不平常而孤独的生活的折磨,已经在一定程度上干扰了她的思绪,假如她精神上怯懦些,心理上脆弱些,这种影响就会日益严重。当地在这个与她表面上联系着的小小天地中迈着孤独的步伐徘徊时,海丝特好像时时觉得,——如果完全是出于幻觉,其潜在的力量也是不能抗拒的——她感到或者说想象着,那红字给她带来了一种新的体验。她战战兢兢又不能不去相信,那字母让她意识到别人内心中隐藏着的罪孽。她对这些启示非常害怕。这些启示代表着什么呢?假如不是那个恶魔的阴险的挑动,难道还能是其他的吗?他尽力想说服这个目前还仅仅是他的半个牺牲品的、艰难挣扎着的女人:表面的贞洁仅仅是骗人的伪装,如果把所有真情全都暴露在众目睽睽之下的话,除去海丝特·白兰之外,大量人的胸前都会有红字闪烁的。或许,她可以把那些如此含糊又如此清楚的暗示当作真理来接受吧?在她全部的不幸遭遇中,再没有比这种感受更让她觉得难堪和厌恶了。这种感受总是不合时宜地浮现在脑海,让她既困惑又震惊。有时候,当她走过一位德高望重的长官或牧师身边时,她胸前那个红色耻辱就会觉察出一种悸动——这些人全是虔诚的楷模和正义的代表,在那个崇尚古风的年代,他们都是人间天使,让人敬佩的。每逢这时,海丝特总会心想:“我又遇到哪些魔障了吗?”然而,在她勉强抬起的眼睛前面,除去那位活圣人的影子之外,却不见别人!也有时候,当她见着某位太太时,望着她们那神圣冷酷的面孔,心中便会自然生出一种神秘的妹妹之感,而那位太太却是被大家公认为从来都是冷若冰霜的。那位太太胸中的见不着阳光的冰雪和海丝特·白兰胸前的炙热的耻辱,这二者之间有什么共同之处呢?还有时候,她全身触电似的战栗会警告说;“看啊,海丝特,这是你的伙伴!”而她抬头一看,就会看到一双少女的眼睛,羞怯地对红字瞥一眼,便连忙走远,脸上迅速泛起一片明显可以看出的冰冷的赧颜,好像她的女贞因这刹那的一瞥就此受到一种屈辱。
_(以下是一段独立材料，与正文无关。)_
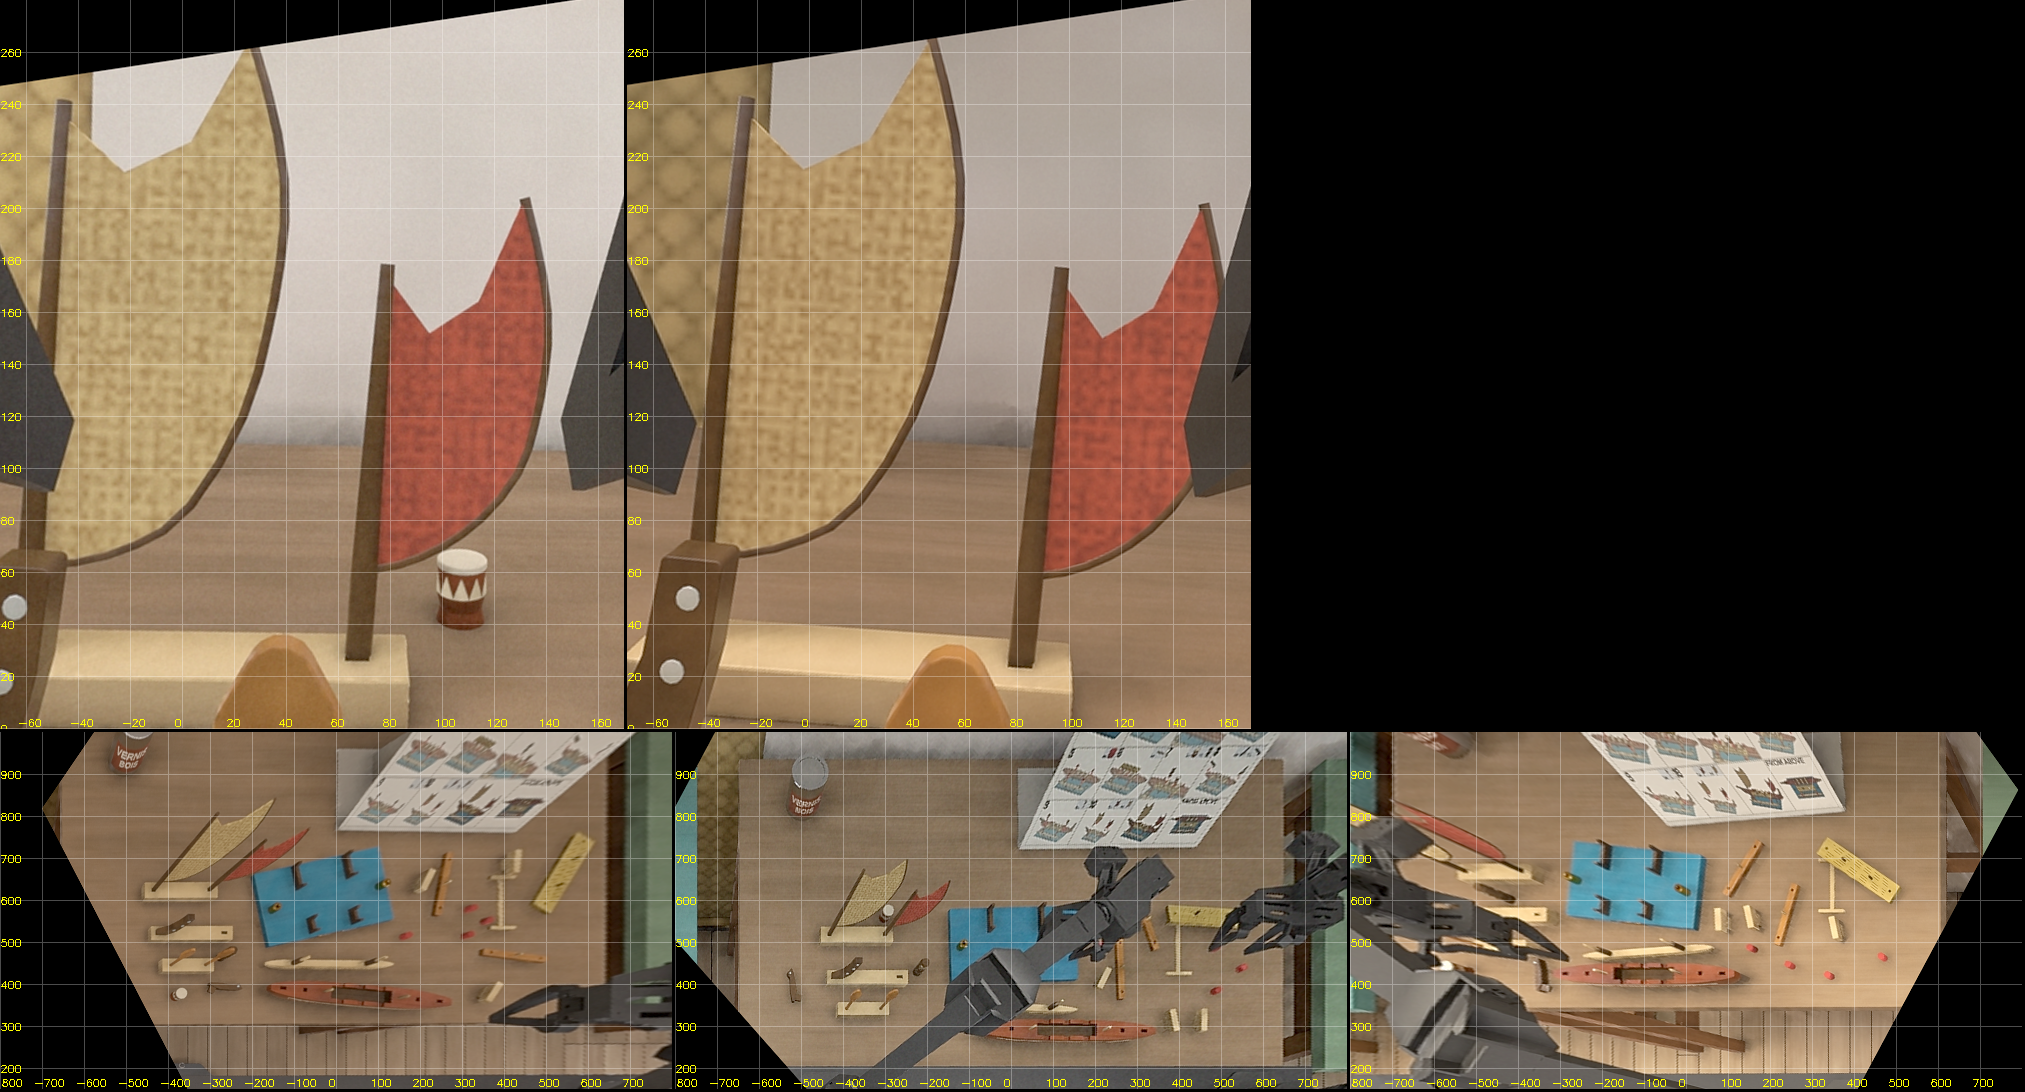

啊,用那个致命的代表为护符的恶魔,你不管在青年人还是老年人身上,难道不愿意给这个可怜的罪人一丁点值得崇敬的东西吗?——像这样的丧失信仰一向都是罪恶的一种最悲惨的结果。幸运的是,海丝特·白兰仍在竭力使自己相信,世人还没有像她那样罪孽深重;如果承认这一点,就可以充分证明:这个自身不坚强和男人的严酷法律的可怜的牺牲品,还没有完全堕落。
在那个压抑人性的古代,普通人对他们感兴趣的事情,总要蒙着一层荒诞恐怖的色彩,他们拿这些杜撰了一篇关于红字的故事,我们完全能够随手写成一个恐怖的传说。他们曾经肯定,那个代表不仅是人间的染缸中染出来的红布,而且还由炼狱之火烧红,每逢海丝特·白兰夜间出去,那红字便闪闪发光。而我们可以说,那红字深深刻在海丝特的胸膛,所以在那个传说中包含着比我们现在半信半疑的更多的真理。